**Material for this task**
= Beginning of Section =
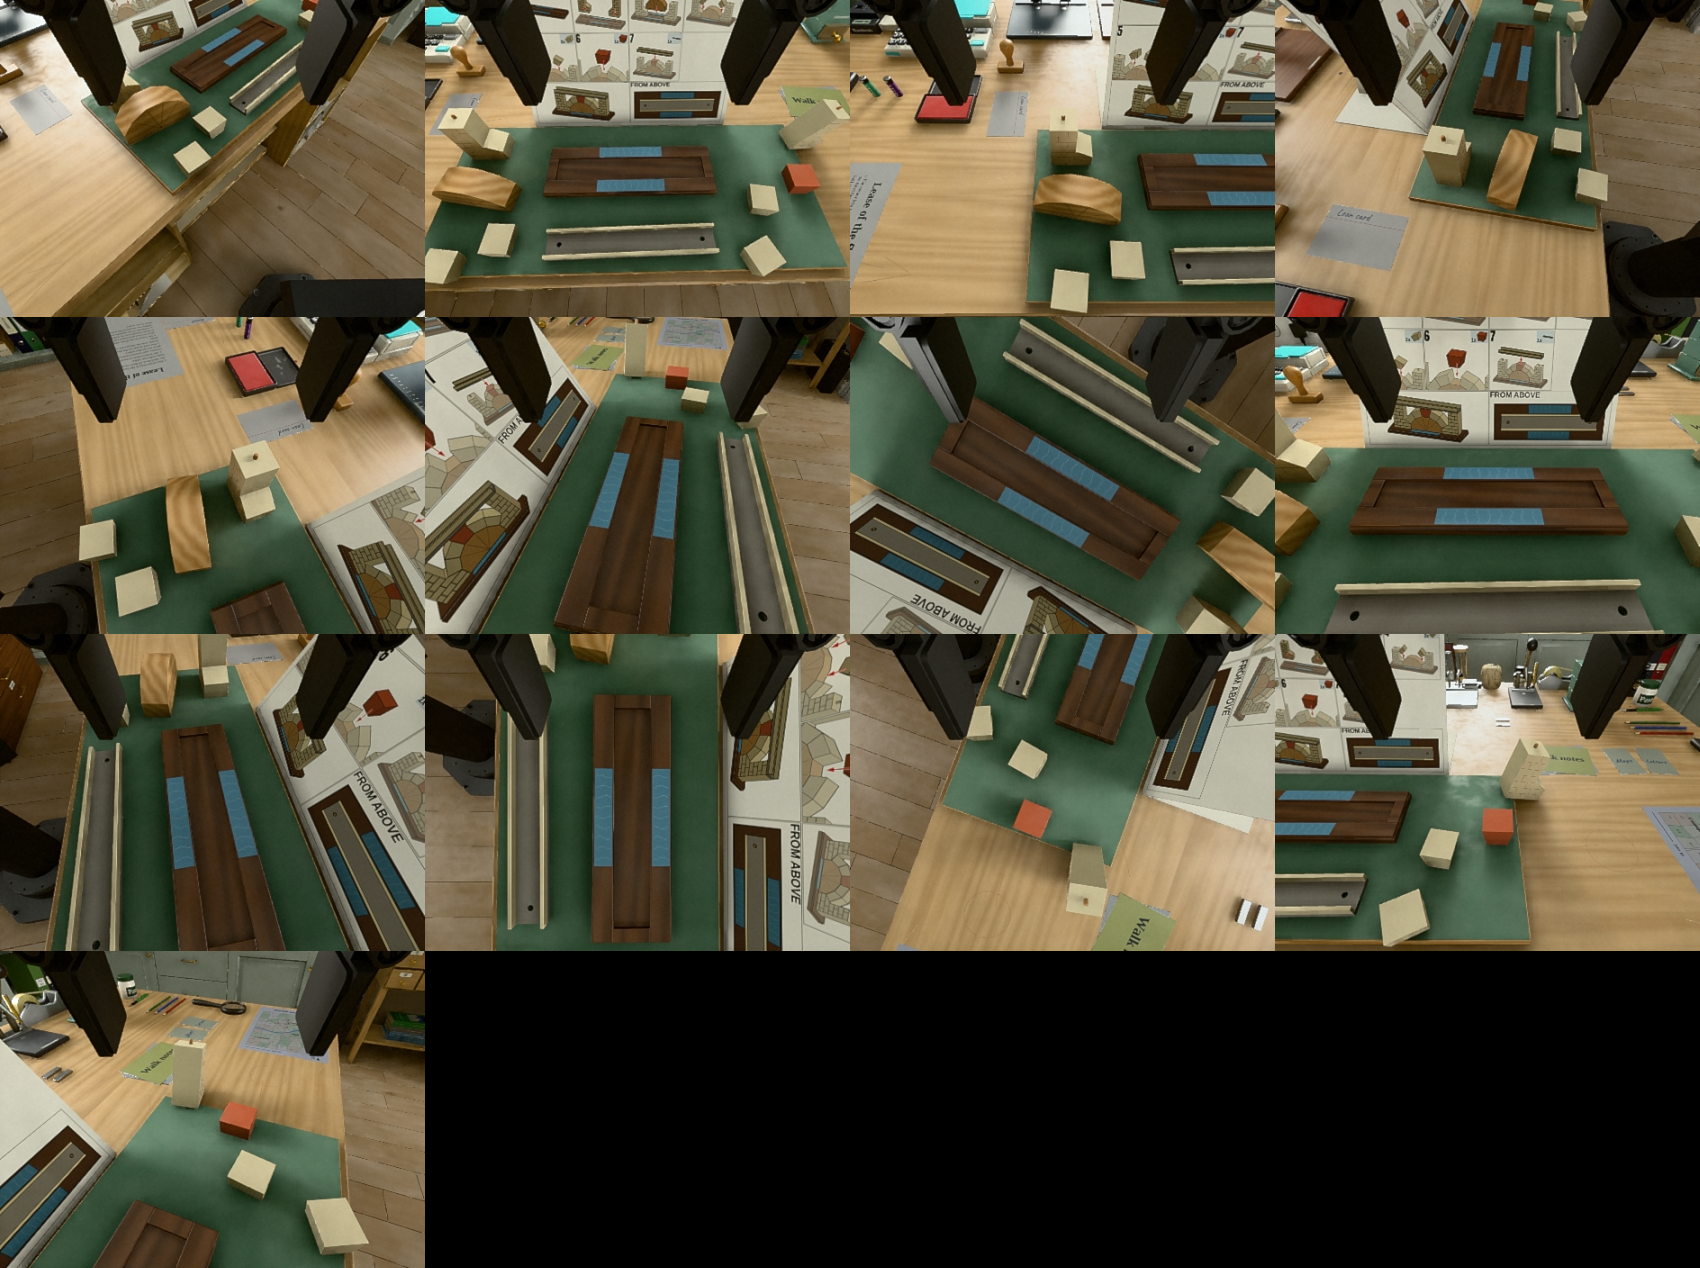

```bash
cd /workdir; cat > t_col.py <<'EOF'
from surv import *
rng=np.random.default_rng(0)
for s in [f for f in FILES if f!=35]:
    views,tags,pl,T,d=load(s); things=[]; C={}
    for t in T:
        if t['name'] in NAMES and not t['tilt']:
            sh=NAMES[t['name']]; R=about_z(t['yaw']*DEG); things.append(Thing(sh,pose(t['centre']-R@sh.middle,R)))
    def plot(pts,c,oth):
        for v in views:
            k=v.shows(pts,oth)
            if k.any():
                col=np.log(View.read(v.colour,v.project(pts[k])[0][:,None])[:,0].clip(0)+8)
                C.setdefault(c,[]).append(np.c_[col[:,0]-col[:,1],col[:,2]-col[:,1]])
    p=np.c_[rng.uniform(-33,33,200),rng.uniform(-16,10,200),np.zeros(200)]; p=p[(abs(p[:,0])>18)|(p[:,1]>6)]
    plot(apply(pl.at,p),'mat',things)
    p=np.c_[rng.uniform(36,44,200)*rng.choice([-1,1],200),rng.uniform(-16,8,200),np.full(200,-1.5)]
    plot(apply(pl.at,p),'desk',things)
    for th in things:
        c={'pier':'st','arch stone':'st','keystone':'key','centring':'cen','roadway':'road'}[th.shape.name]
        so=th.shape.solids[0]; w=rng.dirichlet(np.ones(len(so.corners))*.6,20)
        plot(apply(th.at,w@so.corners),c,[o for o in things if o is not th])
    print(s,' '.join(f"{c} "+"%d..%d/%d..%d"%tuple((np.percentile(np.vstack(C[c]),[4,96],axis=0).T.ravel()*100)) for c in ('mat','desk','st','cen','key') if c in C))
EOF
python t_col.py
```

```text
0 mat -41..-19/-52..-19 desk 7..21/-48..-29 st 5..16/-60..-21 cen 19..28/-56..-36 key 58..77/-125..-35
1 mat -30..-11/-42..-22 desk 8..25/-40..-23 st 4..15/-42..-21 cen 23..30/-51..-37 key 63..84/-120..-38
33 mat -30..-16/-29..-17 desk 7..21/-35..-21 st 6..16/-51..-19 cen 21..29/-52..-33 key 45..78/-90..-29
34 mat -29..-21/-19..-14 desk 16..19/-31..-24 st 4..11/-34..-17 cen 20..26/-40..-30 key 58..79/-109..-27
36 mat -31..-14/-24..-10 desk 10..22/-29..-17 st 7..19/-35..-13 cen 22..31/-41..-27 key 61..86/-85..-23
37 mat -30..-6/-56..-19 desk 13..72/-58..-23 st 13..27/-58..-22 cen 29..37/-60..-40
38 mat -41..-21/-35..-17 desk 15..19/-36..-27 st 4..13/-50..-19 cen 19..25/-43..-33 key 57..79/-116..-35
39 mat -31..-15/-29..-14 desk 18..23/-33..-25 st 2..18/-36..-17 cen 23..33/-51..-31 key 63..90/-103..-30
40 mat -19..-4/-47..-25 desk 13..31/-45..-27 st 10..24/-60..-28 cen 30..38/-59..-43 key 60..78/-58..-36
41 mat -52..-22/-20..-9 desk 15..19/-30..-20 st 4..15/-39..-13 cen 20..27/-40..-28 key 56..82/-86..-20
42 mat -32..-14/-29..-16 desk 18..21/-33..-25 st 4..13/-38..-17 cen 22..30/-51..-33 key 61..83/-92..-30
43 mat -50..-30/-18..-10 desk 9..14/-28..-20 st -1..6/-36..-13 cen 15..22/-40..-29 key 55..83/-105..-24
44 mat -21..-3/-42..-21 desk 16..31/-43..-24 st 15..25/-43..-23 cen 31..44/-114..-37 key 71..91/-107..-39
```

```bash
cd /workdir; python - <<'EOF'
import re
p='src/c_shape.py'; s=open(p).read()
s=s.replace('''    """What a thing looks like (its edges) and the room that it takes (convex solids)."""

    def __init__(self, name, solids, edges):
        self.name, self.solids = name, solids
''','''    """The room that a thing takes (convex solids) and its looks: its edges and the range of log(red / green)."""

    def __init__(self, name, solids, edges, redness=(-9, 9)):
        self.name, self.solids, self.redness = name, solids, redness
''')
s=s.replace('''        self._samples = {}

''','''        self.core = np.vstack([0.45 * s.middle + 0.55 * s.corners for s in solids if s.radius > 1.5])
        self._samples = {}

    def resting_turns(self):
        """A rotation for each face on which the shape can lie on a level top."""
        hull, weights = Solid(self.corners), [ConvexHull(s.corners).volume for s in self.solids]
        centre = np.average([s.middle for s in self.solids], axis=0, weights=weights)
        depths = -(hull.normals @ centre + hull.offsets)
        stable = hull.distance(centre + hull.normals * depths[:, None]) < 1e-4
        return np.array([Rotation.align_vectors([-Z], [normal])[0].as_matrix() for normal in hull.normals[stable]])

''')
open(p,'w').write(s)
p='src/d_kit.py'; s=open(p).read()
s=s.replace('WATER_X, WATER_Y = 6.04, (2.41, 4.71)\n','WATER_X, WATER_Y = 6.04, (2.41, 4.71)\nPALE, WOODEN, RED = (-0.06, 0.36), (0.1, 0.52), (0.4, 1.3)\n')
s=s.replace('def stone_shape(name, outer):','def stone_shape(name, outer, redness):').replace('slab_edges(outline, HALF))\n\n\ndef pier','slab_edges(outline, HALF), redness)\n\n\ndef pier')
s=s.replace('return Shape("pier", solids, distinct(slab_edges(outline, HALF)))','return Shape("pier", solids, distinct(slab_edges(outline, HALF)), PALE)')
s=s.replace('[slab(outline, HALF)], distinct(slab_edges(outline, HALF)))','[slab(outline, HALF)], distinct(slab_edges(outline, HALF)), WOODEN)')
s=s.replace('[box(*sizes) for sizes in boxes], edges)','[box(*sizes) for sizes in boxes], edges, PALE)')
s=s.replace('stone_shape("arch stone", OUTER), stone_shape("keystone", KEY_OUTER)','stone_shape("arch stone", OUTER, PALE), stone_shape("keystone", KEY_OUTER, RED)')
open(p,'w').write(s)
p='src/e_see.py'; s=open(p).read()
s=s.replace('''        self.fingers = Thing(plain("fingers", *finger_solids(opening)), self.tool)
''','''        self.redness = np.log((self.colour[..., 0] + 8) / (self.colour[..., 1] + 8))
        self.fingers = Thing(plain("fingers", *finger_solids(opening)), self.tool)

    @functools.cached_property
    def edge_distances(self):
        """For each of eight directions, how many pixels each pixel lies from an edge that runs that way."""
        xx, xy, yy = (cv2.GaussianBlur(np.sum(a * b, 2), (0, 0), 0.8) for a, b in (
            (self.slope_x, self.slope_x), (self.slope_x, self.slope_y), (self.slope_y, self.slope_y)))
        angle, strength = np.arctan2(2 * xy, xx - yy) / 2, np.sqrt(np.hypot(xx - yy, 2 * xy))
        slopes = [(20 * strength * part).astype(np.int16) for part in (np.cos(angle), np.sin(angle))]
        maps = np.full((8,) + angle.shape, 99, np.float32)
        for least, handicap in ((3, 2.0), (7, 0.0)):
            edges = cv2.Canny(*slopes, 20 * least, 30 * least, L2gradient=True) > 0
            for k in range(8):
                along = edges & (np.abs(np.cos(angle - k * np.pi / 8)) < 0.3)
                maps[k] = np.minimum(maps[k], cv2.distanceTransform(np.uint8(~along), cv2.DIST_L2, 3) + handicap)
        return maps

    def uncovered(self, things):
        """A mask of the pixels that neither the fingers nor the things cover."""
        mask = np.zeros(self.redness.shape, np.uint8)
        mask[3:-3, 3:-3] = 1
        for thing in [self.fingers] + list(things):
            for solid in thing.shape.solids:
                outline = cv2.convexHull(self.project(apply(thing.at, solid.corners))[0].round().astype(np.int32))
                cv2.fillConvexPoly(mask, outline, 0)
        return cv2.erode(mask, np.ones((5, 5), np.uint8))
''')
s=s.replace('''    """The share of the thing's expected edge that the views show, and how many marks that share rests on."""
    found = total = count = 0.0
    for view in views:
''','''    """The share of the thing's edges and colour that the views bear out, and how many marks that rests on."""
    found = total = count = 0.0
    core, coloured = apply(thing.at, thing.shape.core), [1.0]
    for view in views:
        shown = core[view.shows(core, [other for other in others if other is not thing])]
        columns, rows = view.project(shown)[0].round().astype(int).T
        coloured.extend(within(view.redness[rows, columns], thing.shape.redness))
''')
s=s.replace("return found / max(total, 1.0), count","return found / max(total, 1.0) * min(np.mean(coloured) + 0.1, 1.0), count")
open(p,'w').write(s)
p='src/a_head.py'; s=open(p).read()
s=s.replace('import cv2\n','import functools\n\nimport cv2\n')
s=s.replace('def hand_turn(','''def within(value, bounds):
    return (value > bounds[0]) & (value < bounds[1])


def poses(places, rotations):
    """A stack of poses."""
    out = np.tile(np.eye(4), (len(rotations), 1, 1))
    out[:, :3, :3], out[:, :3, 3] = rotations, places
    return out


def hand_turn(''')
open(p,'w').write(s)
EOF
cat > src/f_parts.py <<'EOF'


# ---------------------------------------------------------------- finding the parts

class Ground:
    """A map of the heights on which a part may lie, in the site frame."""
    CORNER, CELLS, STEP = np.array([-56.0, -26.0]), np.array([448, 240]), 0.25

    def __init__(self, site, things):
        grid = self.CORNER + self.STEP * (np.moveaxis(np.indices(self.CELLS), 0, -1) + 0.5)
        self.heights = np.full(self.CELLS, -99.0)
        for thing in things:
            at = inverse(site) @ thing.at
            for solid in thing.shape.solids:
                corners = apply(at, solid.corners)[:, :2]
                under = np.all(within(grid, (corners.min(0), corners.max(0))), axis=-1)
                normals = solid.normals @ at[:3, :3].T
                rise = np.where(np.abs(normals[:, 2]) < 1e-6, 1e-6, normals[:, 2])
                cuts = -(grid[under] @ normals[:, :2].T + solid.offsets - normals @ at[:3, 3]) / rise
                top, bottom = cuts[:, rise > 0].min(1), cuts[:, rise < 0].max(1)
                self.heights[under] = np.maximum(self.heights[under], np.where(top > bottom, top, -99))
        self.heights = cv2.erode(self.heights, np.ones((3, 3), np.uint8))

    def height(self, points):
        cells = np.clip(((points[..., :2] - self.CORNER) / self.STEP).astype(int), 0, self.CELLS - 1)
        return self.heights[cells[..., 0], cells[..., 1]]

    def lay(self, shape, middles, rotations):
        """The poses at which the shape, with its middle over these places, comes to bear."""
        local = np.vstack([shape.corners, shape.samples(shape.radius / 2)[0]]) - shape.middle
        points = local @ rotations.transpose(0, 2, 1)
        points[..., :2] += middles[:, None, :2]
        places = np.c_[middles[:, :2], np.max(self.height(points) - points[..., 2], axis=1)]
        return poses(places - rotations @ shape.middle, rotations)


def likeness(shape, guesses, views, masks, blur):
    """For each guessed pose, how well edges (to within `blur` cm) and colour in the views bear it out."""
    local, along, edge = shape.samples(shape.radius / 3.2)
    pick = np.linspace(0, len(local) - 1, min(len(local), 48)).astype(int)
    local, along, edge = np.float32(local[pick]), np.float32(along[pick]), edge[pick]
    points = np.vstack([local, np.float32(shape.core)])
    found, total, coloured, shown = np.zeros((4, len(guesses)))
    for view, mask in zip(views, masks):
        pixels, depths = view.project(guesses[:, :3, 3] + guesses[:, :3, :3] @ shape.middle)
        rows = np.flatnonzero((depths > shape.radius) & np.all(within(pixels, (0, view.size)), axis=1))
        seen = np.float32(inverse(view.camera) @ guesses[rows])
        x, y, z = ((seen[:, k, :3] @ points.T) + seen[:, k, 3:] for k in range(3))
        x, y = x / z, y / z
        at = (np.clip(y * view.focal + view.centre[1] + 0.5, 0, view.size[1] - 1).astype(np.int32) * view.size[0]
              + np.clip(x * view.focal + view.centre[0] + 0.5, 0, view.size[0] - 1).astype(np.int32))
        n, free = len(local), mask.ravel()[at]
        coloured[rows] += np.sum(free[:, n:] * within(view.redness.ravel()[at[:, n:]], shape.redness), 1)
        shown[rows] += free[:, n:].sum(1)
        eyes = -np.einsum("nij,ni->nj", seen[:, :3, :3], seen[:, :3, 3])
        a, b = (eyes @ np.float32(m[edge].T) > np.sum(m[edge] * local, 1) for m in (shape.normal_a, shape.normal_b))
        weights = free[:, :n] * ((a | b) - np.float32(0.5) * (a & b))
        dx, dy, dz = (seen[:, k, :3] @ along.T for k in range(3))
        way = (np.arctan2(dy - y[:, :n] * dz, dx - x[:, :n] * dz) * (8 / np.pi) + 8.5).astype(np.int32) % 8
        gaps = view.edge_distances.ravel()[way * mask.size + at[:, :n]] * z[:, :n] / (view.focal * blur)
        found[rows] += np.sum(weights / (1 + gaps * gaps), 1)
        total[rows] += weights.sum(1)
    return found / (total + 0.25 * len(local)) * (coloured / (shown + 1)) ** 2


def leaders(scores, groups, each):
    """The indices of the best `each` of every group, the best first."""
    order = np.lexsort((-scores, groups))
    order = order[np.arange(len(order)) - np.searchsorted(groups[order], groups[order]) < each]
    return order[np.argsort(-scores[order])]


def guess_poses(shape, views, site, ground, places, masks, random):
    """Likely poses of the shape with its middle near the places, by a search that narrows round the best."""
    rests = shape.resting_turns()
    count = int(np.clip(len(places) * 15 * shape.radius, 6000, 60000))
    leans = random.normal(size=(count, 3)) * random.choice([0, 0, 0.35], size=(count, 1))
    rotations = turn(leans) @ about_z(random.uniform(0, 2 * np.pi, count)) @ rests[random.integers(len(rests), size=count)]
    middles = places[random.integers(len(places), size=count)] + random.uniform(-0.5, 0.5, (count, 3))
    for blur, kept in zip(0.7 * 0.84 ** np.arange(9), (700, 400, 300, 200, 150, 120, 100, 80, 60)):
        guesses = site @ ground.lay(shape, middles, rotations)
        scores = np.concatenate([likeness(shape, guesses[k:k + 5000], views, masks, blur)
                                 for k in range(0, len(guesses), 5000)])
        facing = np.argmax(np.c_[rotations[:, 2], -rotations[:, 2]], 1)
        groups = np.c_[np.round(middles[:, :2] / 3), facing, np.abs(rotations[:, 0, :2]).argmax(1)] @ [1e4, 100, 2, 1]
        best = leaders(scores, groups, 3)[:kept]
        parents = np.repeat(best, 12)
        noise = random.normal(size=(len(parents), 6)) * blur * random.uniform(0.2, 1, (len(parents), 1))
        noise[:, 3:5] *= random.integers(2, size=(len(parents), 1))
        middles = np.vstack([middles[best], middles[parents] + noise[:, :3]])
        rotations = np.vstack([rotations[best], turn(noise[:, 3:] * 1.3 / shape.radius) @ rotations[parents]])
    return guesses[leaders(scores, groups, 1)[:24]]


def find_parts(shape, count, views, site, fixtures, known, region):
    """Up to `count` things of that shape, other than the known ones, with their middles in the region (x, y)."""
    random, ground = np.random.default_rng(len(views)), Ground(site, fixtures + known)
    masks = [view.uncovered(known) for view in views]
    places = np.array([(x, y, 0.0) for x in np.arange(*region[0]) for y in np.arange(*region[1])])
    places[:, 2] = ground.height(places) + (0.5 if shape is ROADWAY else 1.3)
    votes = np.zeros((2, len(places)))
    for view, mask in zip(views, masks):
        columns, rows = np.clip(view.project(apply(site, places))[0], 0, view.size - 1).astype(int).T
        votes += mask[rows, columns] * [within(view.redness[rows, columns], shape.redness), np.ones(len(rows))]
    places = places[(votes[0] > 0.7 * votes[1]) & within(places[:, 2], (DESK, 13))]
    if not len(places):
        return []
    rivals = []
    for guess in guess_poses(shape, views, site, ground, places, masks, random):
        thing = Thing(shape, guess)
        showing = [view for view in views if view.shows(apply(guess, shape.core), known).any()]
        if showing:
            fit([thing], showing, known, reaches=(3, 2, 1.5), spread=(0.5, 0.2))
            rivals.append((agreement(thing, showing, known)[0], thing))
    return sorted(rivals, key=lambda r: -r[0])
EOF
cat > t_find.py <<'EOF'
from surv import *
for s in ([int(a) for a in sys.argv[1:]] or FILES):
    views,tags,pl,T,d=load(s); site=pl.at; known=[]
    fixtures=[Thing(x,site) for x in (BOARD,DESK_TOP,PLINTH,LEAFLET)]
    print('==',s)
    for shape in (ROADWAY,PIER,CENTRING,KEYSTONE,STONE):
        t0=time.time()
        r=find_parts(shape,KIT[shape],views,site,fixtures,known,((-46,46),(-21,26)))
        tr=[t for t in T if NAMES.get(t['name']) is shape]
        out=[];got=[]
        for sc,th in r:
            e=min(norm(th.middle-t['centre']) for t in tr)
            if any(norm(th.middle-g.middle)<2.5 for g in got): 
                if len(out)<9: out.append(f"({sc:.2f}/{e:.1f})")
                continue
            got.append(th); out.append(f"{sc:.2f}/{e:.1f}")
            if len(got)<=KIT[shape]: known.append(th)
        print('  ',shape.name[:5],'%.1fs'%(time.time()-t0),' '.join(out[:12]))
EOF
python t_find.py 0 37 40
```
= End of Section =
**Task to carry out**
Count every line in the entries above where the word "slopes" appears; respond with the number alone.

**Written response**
2